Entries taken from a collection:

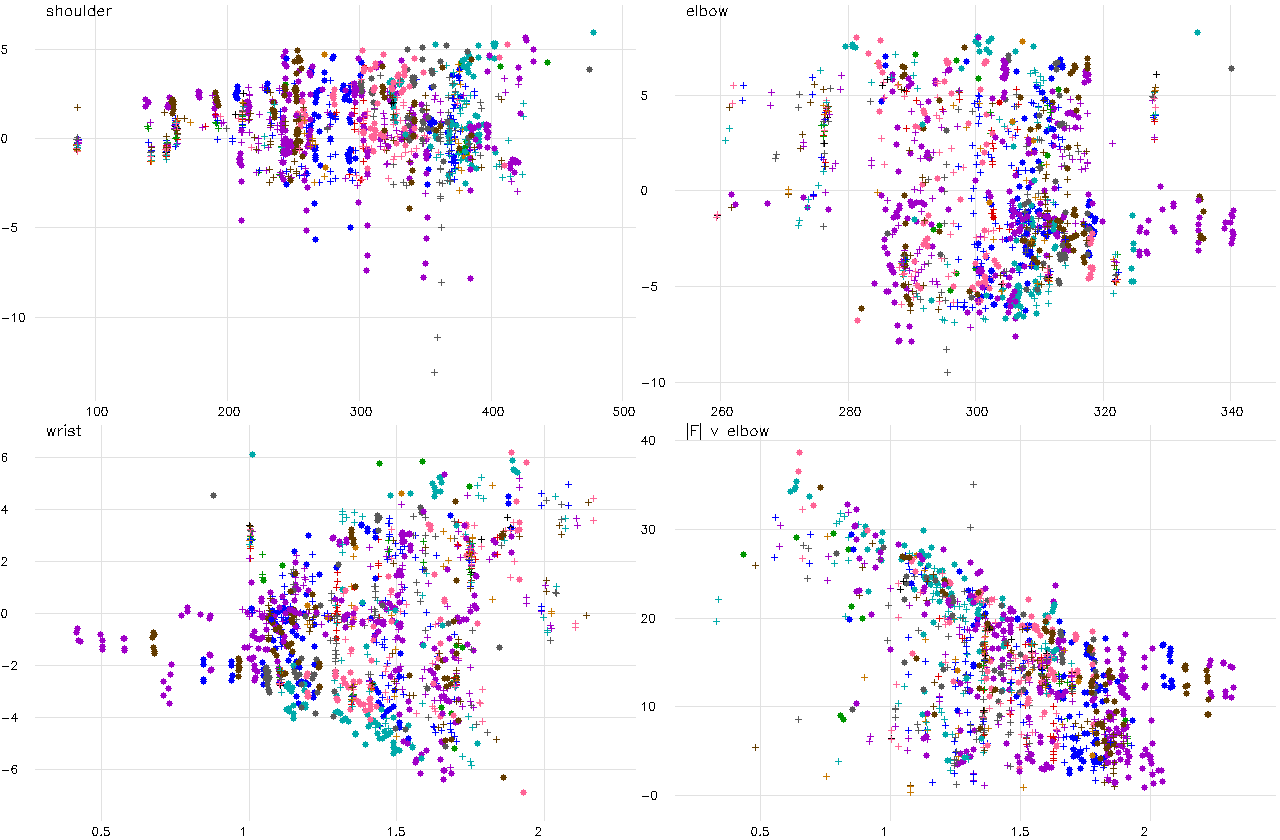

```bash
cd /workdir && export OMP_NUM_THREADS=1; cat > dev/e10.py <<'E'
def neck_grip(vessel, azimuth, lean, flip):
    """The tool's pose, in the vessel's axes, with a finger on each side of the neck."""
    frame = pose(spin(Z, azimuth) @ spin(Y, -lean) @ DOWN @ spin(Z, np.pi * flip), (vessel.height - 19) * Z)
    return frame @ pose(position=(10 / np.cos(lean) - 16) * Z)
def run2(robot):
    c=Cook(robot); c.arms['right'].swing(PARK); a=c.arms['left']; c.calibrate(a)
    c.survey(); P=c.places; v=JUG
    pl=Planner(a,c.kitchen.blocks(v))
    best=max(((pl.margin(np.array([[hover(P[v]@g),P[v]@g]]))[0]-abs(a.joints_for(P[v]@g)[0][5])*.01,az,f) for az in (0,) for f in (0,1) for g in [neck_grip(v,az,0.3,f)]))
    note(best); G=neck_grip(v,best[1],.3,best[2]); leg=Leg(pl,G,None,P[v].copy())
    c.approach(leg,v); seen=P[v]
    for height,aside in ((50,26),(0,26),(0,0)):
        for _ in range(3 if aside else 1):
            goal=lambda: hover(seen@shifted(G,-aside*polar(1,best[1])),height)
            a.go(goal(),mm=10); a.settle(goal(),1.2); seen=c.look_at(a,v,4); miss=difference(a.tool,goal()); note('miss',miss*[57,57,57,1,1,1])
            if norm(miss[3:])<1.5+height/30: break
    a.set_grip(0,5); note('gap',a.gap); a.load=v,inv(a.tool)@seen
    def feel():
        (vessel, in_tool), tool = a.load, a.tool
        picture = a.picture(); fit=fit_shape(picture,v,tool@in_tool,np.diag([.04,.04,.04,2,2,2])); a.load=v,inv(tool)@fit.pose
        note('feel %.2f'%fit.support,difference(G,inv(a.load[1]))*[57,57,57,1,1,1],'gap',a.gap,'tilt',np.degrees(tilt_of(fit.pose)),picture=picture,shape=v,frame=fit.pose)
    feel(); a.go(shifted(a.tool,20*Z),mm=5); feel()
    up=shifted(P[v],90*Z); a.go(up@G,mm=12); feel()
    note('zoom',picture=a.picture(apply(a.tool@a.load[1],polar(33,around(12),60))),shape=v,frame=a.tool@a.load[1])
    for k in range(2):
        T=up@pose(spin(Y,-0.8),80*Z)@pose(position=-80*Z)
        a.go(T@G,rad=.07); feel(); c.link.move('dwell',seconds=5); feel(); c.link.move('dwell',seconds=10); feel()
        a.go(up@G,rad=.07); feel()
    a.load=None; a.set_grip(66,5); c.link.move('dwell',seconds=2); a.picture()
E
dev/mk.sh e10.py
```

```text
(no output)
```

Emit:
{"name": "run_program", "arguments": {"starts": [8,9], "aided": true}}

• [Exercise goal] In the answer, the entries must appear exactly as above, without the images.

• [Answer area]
```bash
cd /workdir && export OMP_NUM_THREADS=1; cat > dev/e10.py <<'E'
def neck_grip(vessel, azimuth, lean, flip):
    """The tool's pose, in the vessel's axes, with a finger on each side of the neck."""
    frame = pose(spin(Z, azimuth) @ spin(Y, -lean) @ DOWN @ spin(Z, np.pi * flip), (vessel.height - 19) * Z)
    return frame @ pose(position=(10 / np.cos(lean) - 16) * Z)
def run2(robot):
    c=Cook(robot); c.arms['right'].swing(PARK); a=c.arms['left']; c.calibrate(a)
    c.survey(); P=c.places; v=JUG
    pl=Planner(a,c.kitchen.blocks(v))
    best=max(((pl.margin(np.array([[hover(P[v]@g),P[v]@g]]))[0]-abs(a.joints_for(P[v]@g)[0][5])*.01,az,f) for az in (0,) for f in (0,1) for g in [neck_grip(v,az,0.3,f)]))
    note(best); G=neck_grip(v,best[1],.3,best[2]); leg=Leg(pl,G,None,P[v].copy())
    c.approach(leg,v); seen=P[v]
    for height,aside in ((50,26),(0,26),(0,0)):
        for _ in range(3 if aside else 1):
            goal=lambda: hover(seen@shifted(G,-aside*polar(1,best[1])),height)
            a.go(goal(),mm=10); a.settle(goal(),1.2); seen=c.look_at(a,v,4); miss=difference(a.tool,goal()); note('miss',miss*[57,57,57,1,1,1])
            if norm(miss[3:])<1.5+height/30: break
    a.set_grip(0,5); note('gap',a.gap); a.load=v,inv(a.tool)@seen
    def feel():
        (vessel, in_tool), tool = a.load, a.tool
        picture = a.picture(); fit=fit_shape(picture,v,tool@in_tool,np.diag([.04,.04,.04,2,2,2])); a.load=v,inv(tool)@fit.pose
        note('feel %.2f'%fit.support,difference(G,inv(a.load[1]))*[57,57,57,1,1,1],'gap',a.gap,'tilt',np.degrees(tilt_of(fit.pose)),picture=picture,shape=v,frame=fit.pose)
    feel(); a.go(shifted(a.tool,20*Z),mm=5); feel()
    up=shifted(P[v],90*Z); a.go(up@G,mm=12); feel()
    note('zoom',picture=a.picture(apply(a.tool@a.load[1],polar(33,around(12),60))),shape=v,frame=a.tool@a.load[1])
    for k in range(2):
        T=up@pose(spin(Y,-0.8),80*Z)@pose(position=-80*Z)
        a.go(T@G,rad=.07); feel(); c.link.move('dwell',seconds=5); feel(); c.link.move('dwell',seconds=10); feel()
        a.go(up@G,rad=.07); feel()
    a.load=None; a.set_grip(66,5); c.link.move('dwell',seconds=2); a.picture()
E
dev/mk.sh e10.py
```

```text
(no output)
```

Emit:
{"name": "run_program", "arguments": {"starts": [8,9], "aided": true}}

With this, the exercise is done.